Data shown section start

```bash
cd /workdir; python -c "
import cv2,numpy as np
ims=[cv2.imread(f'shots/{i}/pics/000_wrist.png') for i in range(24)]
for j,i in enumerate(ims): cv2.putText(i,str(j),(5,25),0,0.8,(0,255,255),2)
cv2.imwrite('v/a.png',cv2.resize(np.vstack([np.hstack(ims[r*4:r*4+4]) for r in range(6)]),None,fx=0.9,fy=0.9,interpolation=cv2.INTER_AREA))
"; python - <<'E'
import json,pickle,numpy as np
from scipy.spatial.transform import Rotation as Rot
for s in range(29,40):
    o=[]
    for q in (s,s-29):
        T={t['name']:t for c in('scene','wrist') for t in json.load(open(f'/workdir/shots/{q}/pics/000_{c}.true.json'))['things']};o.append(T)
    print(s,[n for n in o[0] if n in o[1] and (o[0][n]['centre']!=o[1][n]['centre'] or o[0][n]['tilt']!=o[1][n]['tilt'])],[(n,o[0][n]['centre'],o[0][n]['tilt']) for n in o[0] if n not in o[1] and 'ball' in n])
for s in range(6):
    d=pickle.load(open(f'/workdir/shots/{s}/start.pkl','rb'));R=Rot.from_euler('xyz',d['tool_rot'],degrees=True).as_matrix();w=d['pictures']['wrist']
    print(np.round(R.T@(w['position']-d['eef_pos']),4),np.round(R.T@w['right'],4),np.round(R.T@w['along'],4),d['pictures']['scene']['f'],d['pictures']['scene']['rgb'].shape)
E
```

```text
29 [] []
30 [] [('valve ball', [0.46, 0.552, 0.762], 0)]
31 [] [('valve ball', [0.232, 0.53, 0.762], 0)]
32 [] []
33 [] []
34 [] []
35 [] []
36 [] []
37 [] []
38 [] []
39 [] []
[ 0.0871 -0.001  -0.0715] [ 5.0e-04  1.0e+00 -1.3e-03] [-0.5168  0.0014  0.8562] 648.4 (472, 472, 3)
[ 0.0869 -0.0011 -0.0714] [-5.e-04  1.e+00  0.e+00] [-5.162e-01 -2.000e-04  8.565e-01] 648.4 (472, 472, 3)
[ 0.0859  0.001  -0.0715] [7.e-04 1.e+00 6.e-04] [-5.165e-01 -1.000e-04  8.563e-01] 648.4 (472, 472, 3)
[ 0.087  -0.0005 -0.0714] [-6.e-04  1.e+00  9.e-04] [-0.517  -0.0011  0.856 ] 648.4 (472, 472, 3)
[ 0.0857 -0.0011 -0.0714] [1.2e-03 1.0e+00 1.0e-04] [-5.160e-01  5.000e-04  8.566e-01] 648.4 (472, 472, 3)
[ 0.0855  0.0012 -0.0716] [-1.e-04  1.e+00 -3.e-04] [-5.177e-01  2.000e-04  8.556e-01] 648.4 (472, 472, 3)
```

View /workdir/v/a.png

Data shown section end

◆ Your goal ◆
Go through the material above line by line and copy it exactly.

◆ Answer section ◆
```bash
cd /workdir; python -c "
import cv2,numpy as np
ims=[cv2.imread(f'shots/{i}/pics/000_wrist.png') for i in range(24)]
for j,i in enumerate(ims): cv2.putText(i,str(j),(5,25),0,0.8,(0,255,255),2)
cv2.imwrite('v/a.png',cv2.resize(np.vstack([np.hstack(ims[r*4:r*4+4]) for r in range(6)]),None,fx=0.9,fy=0.9,interpolation=cv2.INTER_AREA))
"; python - <<'E'
import json,pickle,numpy as np
from scipy.spatial.transform import Rotation as Rot
for s in range(29,40):
    o=[]
    for q in (s,s-29):
        T={t['name']:t for c in('scene','wrist') for t in json.load(open(f'/workdir/shots/{q}/pics/000_{c}.true.json'))['things']};o.append(T)
    print(s,[n for n in o[0] if n in o[1] and (o[0][n]['centre']!=o[1][n]['centre'] or o[0][n]['tilt']!=o[1][n]['tilt'])],[(n,o[0][n]['centre'],o[0][n]['tilt']) for n in o[0] if n not in o[1] and 'ball' in n])
for s in range(6):
    d=pickle.load(open(f'/workdir/shots/{s}/start.pkl','rb'));R=Rot.from_euler('xyz',d['tool_rot'],degrees=True).as_matrix();w=d['pictures']['wrist']
    print(np.round(R.T@(w['position']-d['eef_pos']),4),np.round(R.T@w['right'],4),np.round(R.T@w['along'],4),d['pictures']['scene']['f'],d['pictures']['scene']['rgb'].shape)
E
```

```text
29 [] []
30 [] [('valve ball', [0.46, 0.552, 0.762], 0)]
31 [] [('valve ball', [0.232, 0.53, 0.762], 0)]
32 [] []
33 [] []
34 [] []
35 [] []
36 [] []
37 [] []
38 [] []
39 [] []
[ 0.0871 -0.001  -0.0715] [ 5.0e-04  1.0e+00 -1.3e-03] [-0.5168  0.0014  0.8562] 648.4 (472, 472, 3)
[ 0.0869 -0.0011 -0.0714] [-5.e-04  1.e+00  0.e+00] [-5.162e-01 -2.000e-04  8.565e-01] 648.4 (472, 472, 3)
[ 0.0859  0.001  -0.0715] [7.e-04 1.e+00 6.e-04] [-5.165e-01 -1.000e-04  8.563e-01] 648.4 (472, 472, 3)
[ 0.087  -0.0005 -0.0714] [-6.e-04  1.e+00  9.e-04] [-0.517  -0.0011  0.856 ] 648.4 (472, 472, 3)
[ 0.0857 -0.0011 -0.0714] [1.2e-03 1.0e+00 1.0e-04] [-5.160e-01  5.000e-04  8.566e-01] 648.4 (472, 472, 3)
[ 0.0855  0.0012 -0.0716] [-1.e-04  1.e+00 -3.e-04] [-5.177e-01  2.000e-04  8.556e-01] 648.4 (472, 472, 3)
```

View /workdir/v/a.png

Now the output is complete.